Крестьянка держала малыша при себе, она не принимала участие в разговоре; но во время еды ее любопытные глаза не отрывались от юного незнакомца. Его локоны и взгляд сразу произвели на нее впечатление, потом она с удовольствием разглядывала и его красивую белую шею, благородные белые руки и их свободные красивые движения. Статный и благородный был этот, незнакомец и такой молодой! Но что ее больше всего привлекало и во что она прямо влюбилась, так это в его голос, такой таинственно поющий, излучающий тепло, нежно призывный голос молодого мужчины, звучавший как ласка. Век бы слушала этот голос! После еды у хозяина были еще дела в хлеву; Гольдмунд вышел из дома, вымыл руки у источника и присел на низкий его край, наслаждаясь прохладой и слушая журчание воды. Он сидел в нерешительности: здесь ему уже нечего было ждать и все-таки было жаль, что приходится опять уходить. Но+ вот из дома вышла крестьянка с ведром в руке, она поставила его под струю и наполнила. Вполголоса она сказала: «Если сегодня вечером ты будешь еще неподалеку, я принесу тебе поесть. Там за ячменным полем лежит сено, его только завтра уберут. Ты будешь там?»
Он посмотрел на ее веснушчатое лицо, на сильные руки, отодвинувшие ведро, тепло смотрели ее светлые большие глаза. Он улыбнулся ей и кивнул, она ушла с полным ведром и скрылась в темноте за дверью. Он сидел, благодарный и очень довольный, слушая бегущую воду. Немного позже он вошел в дом, нашел хозяина, подал руку ему и бабушке и поблагодарил. В хижине пахло огнем, копотью и молоком. Только что она была кровом и домом и вот опять чужая. Попрощавшись, он вышел.
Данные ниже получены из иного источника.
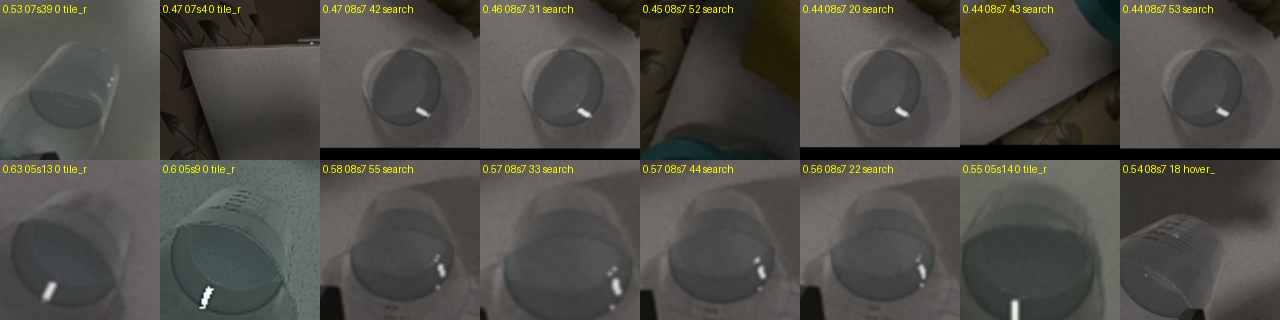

За хижинами он нашел часовню и рядом с ней прекрасную рощу, группу старых крепких дубов с короткой травой под ними. Здесь в тени он остался, прогуливаясь взад и вперед меж толстых стволов. Странно, подумал он. получается с женщинами и с любовью, им действительно не нужны слова. Несколько слов понадобилось женщине, только чтобы назначить свидание, все остальное было сказано без слов. Но как же? Глазами, да и определенным звучанием немного охрипшего голоса, и еще чем— то, пожалуй, запахом, нежным легким излучением кожи, по которому мужчина и женщина определяют влечение друг к другу. Поразительно, как деликатен этот тайный язык и как быстро он его усвоил! Он радовался вечеру, был полон любопытства, какой же будет эта большая белокурая женщина, как она будет смотреть, двигаться, целовать — конечно, совсем по-другому, чем Лизе, где-то она теперь, Лизе, с ее черными прямыми волосами, смуглой кожей, короткими вздохами? Побил ее муж? Думает ли она вообще обо мне? Или нашла нового возлюбленного, как я сегодня нашел новую женщину? Как быстро все неслось дальше, сколько всюду счастья на пути, как все прекрасно и горячо и как удивительно преходяще! Этот грех, это прелюбодеяние, еще недавно он скорее дал бы себя убить, чем совершил бы этот грех. И вот он ждет уже вторую женщину, а его совесть спокойно молчит. То есть спокойной она, пожалуй, не была, но не из-за прелюбодеяния и сладострастия бывала его совесть иногда неспокойной и обремененной. Это было что-то другое, он не знал его имени. Это было чувство вины, которое не приобретают, а получают при рождении. Может быть, это было то, что в теологии называется первородным грехом? Пусть будет так. Да, жизнь сама несла в себе что-то вроде вины — зачем, в противном случае, такому чистому и знающему человеку, как Нарцисс, пришлось подвергать себя покаянию, подобно преступнику? Или почему он сам, Гольдмунд, чувствовал где-то в глубине эту вину? Разве он не счастлив? Разве не молод и здоров, разве не свободен как птица? Разве не любим женщинами? Разве не прекрасно передавать женщине то же чувство любви, которое испытываешь сам? Почему же все-таки он не был счастлив целиком и полностью? Почему в его молодое счастье, да и в добродетель и мудрость Нарцисса иногда проникала эта странная боль, этот тихий страх, эта жалоба на бренность? Почему он столько размышляет об этом подчас, хотя знает, что не мыслитель?